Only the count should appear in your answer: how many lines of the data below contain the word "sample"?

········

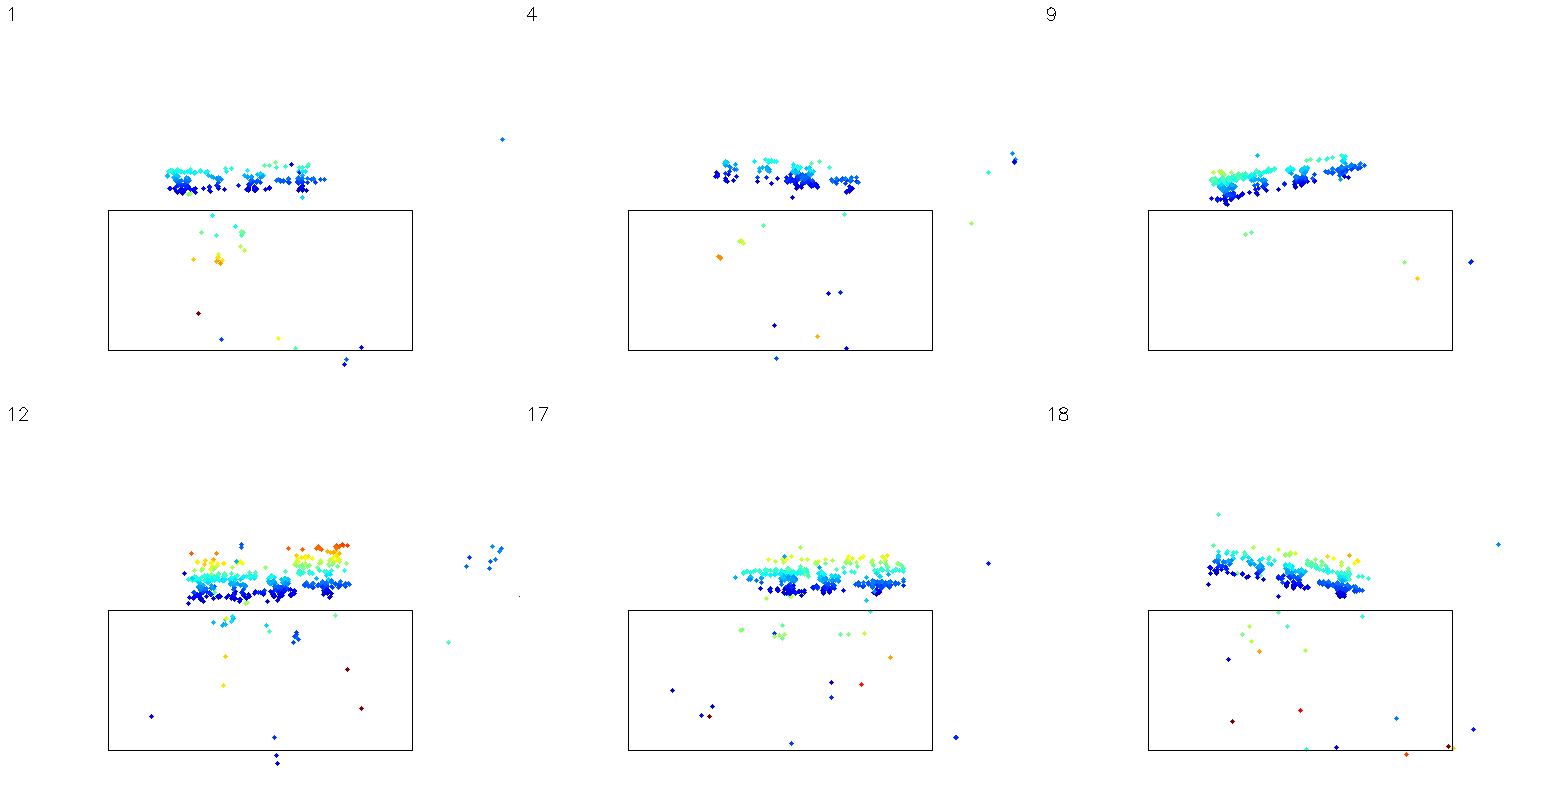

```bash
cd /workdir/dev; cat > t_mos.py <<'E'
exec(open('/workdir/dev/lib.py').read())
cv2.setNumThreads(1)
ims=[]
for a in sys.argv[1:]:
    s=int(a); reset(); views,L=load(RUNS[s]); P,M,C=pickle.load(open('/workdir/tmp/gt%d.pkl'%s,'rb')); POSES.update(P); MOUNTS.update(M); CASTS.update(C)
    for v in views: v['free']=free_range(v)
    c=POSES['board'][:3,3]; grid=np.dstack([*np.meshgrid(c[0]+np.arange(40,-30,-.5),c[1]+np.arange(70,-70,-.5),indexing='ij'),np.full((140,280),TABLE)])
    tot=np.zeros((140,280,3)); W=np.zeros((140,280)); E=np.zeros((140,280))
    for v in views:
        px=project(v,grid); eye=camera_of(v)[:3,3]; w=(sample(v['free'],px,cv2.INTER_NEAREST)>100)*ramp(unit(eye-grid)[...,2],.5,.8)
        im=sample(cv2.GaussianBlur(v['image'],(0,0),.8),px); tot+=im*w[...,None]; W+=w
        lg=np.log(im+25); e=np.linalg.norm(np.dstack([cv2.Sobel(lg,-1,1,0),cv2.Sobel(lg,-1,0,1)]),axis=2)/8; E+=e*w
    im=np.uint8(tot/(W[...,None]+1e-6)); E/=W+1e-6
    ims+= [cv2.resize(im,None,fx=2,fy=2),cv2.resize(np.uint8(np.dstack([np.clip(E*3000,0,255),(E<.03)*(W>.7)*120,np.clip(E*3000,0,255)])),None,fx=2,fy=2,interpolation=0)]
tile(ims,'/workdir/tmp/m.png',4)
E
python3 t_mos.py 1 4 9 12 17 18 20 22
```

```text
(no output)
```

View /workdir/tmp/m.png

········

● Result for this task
2